Bab XIX - Fall

50.6K 7.3K 618
                                    

Udah siap belum baca part ini?

Bab XIX - Fall

"Afif nggak sarapan di sini, Ce?"

Aku yang tengah menikmati menyantap sarapan pagi nasi goreng dari tangan Mama spontan membelalak. Sepertinya ada yang salah dari pertanyaan Mama atau aku salah mendengar karena terlalu menikmati makanan? Hanya karena Pak Afif mengantar kami ke kost-ku, ikut makan malam dan menemani Papa mengobrol dua jam ... tidak mungkin Mama mengira aku dan Pak Afif tengah menjalani hubungan spesial, kan?

Aku semakin gila sepertinya. Rasanya semalam seperti mimpi. Ada seorang laki-laki yang mengobrol dengan Papa bahkan statusnya belum menjadi pacarku. Mungkin kalau dia sahabatku atau temanku, aku nggak akan merasa terganggu. Tapi ... ini Pak Afif, laki-laki yang bisa mencuri hatiku begitu saja. Pertahananku luluh lantak, harapanku melambung tinggi. Aku benar-benar akan membencinya apabila semua ini kamuflase.

Tapi, ada satu perasaan lain yang menyelinap. Perasaan hangat. Bukan sensasi cemas namun sarat akan kesenangan. Seperti bunga-bunga bermekaran di dalam hatiku dan ... itu membuatku tersenyum sepanjang malam.

Ini benar-benar membingungkan.

"Ngapain dia sarapan di sini?!" Jawabku setelah hanya bersitatap dengan Mama selama beberapa detik.

Mama mengangkat bahu. "Siapa tahu kalian berangkat bareng."

Aku segera menggeleng. "ih! Mama! Pak Afif itu bos aku! Nggak ada hubungan spesial!"

"Bohong banget, Ma!" Ninda menyela. Aku menatapnya dengan menyipitkan mata, mengancam agar dia nggak mengatakan hal aneh-aneh di depan orangtuaku. Padahal di hari biasa dia bangun mepet jam pergi kantornya, sekarang bisa-bisanya dia sarapan dengan cantik di meja makan ini!

"Apa sih, Ninda!" Aku memelototinya karena mendapati ekspresi menjengkelkan dari wajahnya. Aku benar-benar sudah curiga dia bakalan membocorkan hal aneh-aneh pagi ini.

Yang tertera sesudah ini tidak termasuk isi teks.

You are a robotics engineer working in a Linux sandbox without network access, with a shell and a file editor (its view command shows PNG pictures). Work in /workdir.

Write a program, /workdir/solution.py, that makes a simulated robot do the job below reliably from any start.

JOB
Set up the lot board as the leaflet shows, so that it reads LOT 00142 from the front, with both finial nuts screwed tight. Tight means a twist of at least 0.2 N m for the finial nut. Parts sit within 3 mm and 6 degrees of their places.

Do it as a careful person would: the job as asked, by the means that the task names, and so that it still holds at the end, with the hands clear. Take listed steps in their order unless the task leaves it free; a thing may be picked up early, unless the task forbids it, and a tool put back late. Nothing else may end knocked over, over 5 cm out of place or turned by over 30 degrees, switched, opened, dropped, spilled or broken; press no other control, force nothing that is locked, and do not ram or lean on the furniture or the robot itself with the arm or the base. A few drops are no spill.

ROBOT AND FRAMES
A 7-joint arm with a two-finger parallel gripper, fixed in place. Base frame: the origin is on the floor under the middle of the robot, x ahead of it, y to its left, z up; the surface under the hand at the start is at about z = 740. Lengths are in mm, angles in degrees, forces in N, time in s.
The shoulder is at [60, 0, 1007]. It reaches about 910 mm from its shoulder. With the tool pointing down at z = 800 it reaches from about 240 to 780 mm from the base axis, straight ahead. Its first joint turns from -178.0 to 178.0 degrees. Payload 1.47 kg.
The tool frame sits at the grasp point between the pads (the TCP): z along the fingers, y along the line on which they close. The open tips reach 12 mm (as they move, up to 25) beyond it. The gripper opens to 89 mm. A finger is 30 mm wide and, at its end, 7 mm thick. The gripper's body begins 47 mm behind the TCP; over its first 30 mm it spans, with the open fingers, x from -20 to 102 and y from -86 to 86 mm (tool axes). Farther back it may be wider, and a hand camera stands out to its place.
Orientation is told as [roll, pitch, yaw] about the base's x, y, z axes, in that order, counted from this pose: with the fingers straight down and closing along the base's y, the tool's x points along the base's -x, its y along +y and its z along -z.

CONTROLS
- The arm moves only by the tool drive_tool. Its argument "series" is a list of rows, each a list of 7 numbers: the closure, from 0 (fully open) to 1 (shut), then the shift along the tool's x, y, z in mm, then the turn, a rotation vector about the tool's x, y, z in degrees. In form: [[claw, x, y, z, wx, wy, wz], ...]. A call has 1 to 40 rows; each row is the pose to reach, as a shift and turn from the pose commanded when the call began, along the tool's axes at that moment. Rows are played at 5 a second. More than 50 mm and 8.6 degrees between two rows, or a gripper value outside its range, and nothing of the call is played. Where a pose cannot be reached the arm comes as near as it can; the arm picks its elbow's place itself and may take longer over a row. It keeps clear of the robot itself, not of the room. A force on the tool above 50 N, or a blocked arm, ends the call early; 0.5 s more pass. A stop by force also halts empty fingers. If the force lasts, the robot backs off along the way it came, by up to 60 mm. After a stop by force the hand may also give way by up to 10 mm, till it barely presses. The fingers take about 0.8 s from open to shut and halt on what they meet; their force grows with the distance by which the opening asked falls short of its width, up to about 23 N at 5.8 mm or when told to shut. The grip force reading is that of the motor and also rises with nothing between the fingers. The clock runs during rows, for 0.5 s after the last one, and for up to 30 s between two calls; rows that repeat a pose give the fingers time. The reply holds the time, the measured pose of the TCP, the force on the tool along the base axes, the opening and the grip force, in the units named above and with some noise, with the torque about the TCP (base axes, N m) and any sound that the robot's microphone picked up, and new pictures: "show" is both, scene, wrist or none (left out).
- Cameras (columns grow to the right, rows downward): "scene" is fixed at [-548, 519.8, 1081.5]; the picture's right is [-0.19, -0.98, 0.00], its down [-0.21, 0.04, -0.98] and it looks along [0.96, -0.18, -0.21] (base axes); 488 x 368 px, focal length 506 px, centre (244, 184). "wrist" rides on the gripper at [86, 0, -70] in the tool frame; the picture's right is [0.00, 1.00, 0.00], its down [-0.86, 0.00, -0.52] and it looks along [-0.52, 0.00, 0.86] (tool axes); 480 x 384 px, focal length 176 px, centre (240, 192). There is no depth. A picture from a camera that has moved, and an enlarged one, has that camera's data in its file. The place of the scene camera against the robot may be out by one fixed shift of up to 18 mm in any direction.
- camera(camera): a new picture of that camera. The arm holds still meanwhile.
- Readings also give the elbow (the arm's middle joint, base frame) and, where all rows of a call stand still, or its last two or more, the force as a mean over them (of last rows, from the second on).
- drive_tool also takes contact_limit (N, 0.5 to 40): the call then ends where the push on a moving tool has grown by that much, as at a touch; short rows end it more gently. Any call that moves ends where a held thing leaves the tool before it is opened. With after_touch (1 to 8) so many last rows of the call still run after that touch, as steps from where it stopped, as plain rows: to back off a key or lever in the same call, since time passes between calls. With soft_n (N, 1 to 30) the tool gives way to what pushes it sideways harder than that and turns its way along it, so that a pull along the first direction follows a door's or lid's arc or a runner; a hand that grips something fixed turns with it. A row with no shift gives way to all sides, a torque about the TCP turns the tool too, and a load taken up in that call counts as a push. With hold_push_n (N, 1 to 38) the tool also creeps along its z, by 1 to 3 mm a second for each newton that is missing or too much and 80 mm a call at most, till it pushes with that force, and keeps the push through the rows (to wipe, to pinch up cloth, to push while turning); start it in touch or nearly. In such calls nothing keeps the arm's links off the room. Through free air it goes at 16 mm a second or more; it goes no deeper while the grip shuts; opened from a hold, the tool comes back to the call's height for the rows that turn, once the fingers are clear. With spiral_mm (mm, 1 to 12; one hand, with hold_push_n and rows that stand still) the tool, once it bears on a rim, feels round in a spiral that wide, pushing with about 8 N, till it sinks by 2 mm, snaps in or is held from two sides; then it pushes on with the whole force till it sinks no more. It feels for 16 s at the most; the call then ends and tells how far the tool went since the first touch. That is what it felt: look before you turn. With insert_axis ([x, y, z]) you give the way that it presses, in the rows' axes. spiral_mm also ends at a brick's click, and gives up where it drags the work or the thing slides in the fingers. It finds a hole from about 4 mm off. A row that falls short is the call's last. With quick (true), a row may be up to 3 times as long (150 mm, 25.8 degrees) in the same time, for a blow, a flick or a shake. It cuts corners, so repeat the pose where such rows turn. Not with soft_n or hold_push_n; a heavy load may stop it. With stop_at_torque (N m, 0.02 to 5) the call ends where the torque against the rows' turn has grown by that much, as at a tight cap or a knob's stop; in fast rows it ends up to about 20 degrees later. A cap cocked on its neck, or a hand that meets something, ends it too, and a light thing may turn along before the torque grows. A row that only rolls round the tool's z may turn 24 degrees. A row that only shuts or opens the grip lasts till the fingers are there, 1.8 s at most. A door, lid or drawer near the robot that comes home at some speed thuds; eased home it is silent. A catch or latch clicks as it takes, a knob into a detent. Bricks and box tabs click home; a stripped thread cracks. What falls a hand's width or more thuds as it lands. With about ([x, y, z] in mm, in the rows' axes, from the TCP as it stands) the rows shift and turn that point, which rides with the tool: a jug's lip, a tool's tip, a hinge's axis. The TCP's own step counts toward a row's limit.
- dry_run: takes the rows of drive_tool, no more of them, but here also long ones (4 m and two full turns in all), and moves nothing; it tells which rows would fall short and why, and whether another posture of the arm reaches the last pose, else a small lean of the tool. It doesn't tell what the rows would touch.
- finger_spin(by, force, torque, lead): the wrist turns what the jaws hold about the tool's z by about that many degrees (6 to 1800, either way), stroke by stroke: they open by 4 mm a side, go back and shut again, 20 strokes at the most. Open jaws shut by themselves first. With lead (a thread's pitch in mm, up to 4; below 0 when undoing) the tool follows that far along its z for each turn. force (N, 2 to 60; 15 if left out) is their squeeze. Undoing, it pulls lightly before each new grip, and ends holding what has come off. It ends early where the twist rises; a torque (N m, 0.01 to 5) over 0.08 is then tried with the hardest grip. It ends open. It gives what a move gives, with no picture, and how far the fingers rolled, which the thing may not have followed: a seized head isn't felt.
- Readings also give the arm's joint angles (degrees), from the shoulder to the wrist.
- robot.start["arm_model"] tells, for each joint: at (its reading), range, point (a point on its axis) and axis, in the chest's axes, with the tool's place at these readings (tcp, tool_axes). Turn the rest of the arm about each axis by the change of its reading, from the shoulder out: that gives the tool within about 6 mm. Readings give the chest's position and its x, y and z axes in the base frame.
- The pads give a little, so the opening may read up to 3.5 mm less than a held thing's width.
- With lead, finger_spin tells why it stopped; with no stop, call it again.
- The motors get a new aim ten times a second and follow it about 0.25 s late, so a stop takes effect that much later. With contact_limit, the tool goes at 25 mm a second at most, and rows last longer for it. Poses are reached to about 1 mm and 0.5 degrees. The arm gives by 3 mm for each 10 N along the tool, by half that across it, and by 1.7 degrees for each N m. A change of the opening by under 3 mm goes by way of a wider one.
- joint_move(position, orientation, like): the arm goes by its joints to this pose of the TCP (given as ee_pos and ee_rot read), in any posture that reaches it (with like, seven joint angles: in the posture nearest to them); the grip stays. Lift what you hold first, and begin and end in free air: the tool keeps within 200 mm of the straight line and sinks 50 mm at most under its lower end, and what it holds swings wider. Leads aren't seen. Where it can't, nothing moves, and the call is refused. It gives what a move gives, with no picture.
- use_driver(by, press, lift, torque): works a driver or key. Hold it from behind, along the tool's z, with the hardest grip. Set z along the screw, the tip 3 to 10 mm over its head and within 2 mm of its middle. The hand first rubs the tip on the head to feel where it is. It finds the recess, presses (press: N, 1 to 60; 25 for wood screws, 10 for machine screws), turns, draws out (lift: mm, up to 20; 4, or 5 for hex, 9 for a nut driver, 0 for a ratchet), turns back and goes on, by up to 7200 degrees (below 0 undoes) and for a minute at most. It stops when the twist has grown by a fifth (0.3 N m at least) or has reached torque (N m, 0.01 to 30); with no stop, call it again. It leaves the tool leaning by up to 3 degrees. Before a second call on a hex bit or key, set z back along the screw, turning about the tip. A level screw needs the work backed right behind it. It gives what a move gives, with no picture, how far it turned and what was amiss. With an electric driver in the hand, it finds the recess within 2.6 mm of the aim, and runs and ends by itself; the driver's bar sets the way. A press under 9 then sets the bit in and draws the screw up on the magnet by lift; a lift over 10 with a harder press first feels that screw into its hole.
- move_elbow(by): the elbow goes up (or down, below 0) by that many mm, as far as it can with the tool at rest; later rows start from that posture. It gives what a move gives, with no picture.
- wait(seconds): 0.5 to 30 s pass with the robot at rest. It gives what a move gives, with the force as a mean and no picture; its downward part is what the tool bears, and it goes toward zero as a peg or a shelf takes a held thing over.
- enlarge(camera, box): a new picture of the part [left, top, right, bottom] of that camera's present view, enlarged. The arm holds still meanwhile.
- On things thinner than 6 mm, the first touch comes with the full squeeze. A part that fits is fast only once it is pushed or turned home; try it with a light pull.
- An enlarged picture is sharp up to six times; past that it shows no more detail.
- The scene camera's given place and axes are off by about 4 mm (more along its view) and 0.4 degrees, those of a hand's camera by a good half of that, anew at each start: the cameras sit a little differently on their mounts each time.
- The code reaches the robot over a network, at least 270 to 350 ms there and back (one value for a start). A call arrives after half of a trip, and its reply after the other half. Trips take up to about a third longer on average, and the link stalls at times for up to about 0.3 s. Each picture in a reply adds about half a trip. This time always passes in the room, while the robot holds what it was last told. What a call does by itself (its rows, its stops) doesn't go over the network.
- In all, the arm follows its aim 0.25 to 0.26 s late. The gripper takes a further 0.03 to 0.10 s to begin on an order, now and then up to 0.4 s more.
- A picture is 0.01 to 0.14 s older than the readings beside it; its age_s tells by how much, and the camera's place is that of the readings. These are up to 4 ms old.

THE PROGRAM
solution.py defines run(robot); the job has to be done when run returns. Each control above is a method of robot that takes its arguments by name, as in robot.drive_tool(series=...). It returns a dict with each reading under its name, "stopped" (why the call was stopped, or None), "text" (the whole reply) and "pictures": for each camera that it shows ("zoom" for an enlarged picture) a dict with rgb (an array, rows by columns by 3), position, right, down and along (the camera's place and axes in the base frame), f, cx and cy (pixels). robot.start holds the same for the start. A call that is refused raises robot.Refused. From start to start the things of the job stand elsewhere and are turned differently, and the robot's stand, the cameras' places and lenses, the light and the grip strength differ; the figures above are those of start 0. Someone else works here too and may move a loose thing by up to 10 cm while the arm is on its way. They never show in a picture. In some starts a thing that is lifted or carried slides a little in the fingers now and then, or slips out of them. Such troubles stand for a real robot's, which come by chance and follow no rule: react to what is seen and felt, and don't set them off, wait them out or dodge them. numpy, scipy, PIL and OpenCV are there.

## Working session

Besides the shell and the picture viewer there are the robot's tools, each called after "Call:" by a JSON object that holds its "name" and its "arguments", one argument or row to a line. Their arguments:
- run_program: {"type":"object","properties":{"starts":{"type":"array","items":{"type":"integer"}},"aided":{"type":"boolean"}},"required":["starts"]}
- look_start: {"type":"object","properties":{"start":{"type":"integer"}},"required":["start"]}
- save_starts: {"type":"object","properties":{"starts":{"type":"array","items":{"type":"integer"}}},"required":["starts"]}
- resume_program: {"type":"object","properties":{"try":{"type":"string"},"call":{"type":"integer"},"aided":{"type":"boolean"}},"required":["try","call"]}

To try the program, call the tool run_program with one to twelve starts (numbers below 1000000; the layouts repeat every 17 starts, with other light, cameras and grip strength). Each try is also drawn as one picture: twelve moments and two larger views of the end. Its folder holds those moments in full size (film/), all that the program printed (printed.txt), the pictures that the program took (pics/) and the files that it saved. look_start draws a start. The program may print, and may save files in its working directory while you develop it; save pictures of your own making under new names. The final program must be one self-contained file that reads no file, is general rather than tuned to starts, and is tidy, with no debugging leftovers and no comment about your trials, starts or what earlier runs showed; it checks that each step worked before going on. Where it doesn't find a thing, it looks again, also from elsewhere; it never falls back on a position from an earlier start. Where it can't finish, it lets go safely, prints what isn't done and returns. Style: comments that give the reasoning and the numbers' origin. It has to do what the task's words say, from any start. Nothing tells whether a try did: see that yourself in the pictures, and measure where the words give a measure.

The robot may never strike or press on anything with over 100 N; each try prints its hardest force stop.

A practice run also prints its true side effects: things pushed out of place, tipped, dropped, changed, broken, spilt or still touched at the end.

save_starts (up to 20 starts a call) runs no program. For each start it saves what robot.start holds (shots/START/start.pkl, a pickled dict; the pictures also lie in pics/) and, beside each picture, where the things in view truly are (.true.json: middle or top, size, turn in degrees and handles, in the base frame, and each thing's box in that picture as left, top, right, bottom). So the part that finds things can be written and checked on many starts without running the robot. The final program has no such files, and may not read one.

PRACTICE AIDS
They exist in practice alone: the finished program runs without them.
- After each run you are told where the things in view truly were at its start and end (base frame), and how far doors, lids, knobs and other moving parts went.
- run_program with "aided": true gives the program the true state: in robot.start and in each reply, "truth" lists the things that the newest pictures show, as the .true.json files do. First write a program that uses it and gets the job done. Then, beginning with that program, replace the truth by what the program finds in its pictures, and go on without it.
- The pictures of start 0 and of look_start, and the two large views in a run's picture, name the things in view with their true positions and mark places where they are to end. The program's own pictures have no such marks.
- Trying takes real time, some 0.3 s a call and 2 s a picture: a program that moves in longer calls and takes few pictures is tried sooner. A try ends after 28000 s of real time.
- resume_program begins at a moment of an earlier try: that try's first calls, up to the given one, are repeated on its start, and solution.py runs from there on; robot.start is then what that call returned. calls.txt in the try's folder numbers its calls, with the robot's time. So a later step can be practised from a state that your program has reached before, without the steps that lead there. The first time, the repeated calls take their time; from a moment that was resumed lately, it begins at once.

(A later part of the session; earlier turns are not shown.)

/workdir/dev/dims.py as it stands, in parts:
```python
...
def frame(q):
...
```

"Mana ada bos sama staf pulang bareng? Jemput orangtua stafnya di Bandara? Yakali!"

"Kebetulan."

"Kebetulan?" Ninda memainkan alisnya. "Gimana, Ma? Pa? Oke, nggak kalau Pak Afif sama Cece?"

"Oke-oke aja, yang penting Sherina suka," jawab Mama santai.

"Aku nggak suka dia!"

"Masa?????!"

Ninda masih terus memojokkanku. Tadi malam, aku masih ingat ekspresinya yang melongo dan tak bisa melakukan apapun saat melihat Pak Afif membantu membawakan koper orangtuaku dan ikut makan malam bersama kami. Aku memang meminta tolong kepada Ninda untuk membeli makanan agar Mama dan Papa bisa langsung makan malam setelah perjalanan panjang.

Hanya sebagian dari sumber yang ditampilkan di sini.